Problem 3: an élite view of history

The notion of industrial revolutions is also largely an expression of an élite view of history. It is about, and written by, the élites who shape them and enable them.  It is about the owners of the factories rather than the labourers, it is about innovative geniuses rather than the peasants labouring to produce food for them, and it is about the wise politicians who see the potential of these technologies to transform the world in their own image.  Certainly, the Fourth Industrial Revolution is premised on an assumption that global corporations and brilliant innovative minds are driving the technological revolution that will change the world for what they see as being the better.  It is also no coincidence that the World Economic Forum’s Centre for the Fourth Industrial Revolution was established in the USA, and that most of its proponents seem to be drawn from US élites (see for example the World Economic Forum’s video What is the Fourth Industrial Revolution?).  The notion of the Fourth Industrial Revolution clearly serves the interests of USAn élite politicans, academics and business leaders far more than it does the poor and marginalised living in remote rural areas of South Asia, or the slums of Africa.
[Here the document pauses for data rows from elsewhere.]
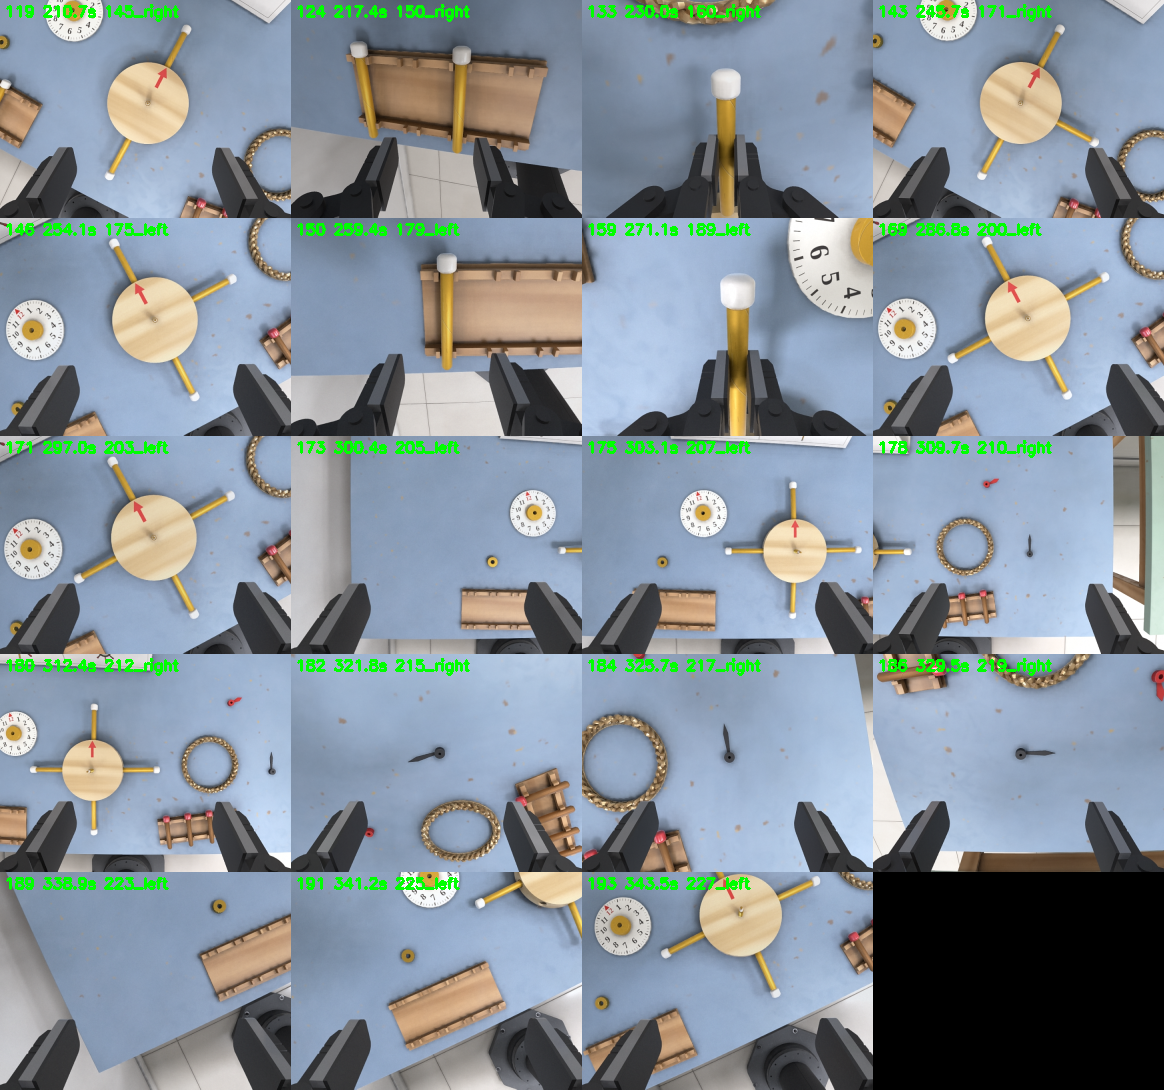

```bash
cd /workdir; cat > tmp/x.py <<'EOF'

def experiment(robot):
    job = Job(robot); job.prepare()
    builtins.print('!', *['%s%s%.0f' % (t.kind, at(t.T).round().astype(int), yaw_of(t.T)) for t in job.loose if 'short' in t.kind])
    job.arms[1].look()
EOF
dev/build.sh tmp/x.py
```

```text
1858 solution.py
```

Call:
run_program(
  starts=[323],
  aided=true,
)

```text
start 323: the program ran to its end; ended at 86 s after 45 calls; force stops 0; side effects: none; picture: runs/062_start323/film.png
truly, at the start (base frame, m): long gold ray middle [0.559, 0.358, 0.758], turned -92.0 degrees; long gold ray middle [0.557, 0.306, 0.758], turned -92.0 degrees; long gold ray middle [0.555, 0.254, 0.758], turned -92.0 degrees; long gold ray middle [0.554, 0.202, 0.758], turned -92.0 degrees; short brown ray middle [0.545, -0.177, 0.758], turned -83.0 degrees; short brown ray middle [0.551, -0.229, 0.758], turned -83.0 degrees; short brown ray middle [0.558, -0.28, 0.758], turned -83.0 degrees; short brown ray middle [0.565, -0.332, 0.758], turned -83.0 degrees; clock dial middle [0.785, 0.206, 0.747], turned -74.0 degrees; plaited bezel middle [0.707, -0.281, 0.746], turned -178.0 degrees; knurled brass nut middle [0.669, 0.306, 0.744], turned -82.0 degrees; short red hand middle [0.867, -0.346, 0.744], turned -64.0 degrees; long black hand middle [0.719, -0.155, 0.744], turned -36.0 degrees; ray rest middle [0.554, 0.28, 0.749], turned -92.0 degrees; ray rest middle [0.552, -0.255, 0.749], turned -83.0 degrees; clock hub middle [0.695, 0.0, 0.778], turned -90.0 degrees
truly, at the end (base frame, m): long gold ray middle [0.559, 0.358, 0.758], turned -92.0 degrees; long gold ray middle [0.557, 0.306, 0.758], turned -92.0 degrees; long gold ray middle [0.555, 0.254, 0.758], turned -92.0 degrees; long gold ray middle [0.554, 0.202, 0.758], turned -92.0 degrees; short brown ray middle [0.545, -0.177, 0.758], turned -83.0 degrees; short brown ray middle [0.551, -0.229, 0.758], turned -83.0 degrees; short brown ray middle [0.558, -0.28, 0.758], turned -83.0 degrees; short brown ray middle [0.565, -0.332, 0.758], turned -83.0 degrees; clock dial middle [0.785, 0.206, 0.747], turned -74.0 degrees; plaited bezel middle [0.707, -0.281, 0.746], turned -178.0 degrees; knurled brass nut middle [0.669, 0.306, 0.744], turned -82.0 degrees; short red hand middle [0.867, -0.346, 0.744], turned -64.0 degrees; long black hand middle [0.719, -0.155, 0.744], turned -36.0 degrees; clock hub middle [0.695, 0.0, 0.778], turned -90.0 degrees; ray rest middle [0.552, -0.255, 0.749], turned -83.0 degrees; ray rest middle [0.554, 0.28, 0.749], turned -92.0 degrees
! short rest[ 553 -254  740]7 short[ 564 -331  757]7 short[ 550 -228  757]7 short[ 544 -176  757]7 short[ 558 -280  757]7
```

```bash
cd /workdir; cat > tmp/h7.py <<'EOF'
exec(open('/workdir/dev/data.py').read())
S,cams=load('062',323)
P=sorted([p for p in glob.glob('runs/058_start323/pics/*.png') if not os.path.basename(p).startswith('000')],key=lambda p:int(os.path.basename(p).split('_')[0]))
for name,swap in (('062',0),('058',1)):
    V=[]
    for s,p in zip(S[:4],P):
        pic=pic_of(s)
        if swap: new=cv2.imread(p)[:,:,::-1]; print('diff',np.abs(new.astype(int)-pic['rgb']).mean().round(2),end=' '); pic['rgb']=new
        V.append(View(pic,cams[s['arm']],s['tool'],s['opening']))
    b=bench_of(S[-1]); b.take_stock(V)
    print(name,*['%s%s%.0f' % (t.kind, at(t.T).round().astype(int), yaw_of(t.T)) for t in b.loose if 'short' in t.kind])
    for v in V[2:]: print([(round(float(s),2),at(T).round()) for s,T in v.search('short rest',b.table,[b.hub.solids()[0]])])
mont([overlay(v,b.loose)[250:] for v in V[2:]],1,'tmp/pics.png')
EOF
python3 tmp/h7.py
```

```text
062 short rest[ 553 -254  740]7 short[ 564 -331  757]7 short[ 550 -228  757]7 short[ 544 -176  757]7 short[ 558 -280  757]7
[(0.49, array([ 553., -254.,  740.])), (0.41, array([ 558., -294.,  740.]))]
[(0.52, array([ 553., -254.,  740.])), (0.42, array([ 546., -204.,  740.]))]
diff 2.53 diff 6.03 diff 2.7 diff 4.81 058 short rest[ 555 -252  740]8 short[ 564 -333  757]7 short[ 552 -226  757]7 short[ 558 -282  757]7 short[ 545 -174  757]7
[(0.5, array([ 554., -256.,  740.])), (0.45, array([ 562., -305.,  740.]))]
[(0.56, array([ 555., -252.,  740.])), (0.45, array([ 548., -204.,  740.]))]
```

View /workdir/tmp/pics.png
Counter to such views are those of academics and practitioners who argue that history should be as much about the poor and underprivileged as it is about their political,  military or industrial leaders.  The poor have left few historical records about their lives, and yet they vastly outnumber the few élite people who have ruled and controlled them.  Traditional history has been the history of the literate, designed to reinforce their positions of power, and this remains true of accounts of the Fourth Industrial Revolution.  In 2017, Oxfam reported that eight people thus owned the same wealth as the poorest half of humanity; five of these people made most of their wealth directly from the technology sector.  In an increasingly unequal world, the way to create greater equality cannot be through the use of the technologies that have created those inequalities in the first place.  Rather, to change the global balance of power, there needs to be a history that focuses on the lives of the poorest and most marginalised, rather than one that glorifies élites in the interests of maintaining their hold over power.

Problem 4: male heroes of the revolution

One of the most striking and shocking features of the Huawei video that prompted this critique was that almost all of the people illustrated as the heroes of the industrial revolutions were men.  Most historical accounts of industrial revolutions likewise focus on male innovators and industrialists, and yet women played a very significant part in shaping the outcomes of these tecchnological changes, not least in their roles as workers and as mothers.  Not only are accounts of industrial revolutions élite histories, they are mainly also male histories.  It is thus scarcely surprising that men continue to dominate the rhetoric and imagery of the Fourth Industrial Revolution, despite the efforts of those who have sought to reveal the important role that women such as Ada Lovelace, Grace Hopper or Radia Perlman played in the origins of digital technologies (see techradar, 2018).

The perspective of a masculine revolutionary view of societal change presents significant challenges for those of us working to involve more women and girls in science and technology (see for example TEQtogether).  Much more needs to be done to highlight the roles of women in history, especially histories of technology, and to encourage girls to appreciate the roles that these women have played in the past and thus the potential they have to change the future themselves (see for example, the Women’s History Review and the Journal of Women’s History).  Otherwise, the masculine domination of the digital technology sector will continue to reproduce itself in ways that reproduce the gender inequalities and oppression that persist today.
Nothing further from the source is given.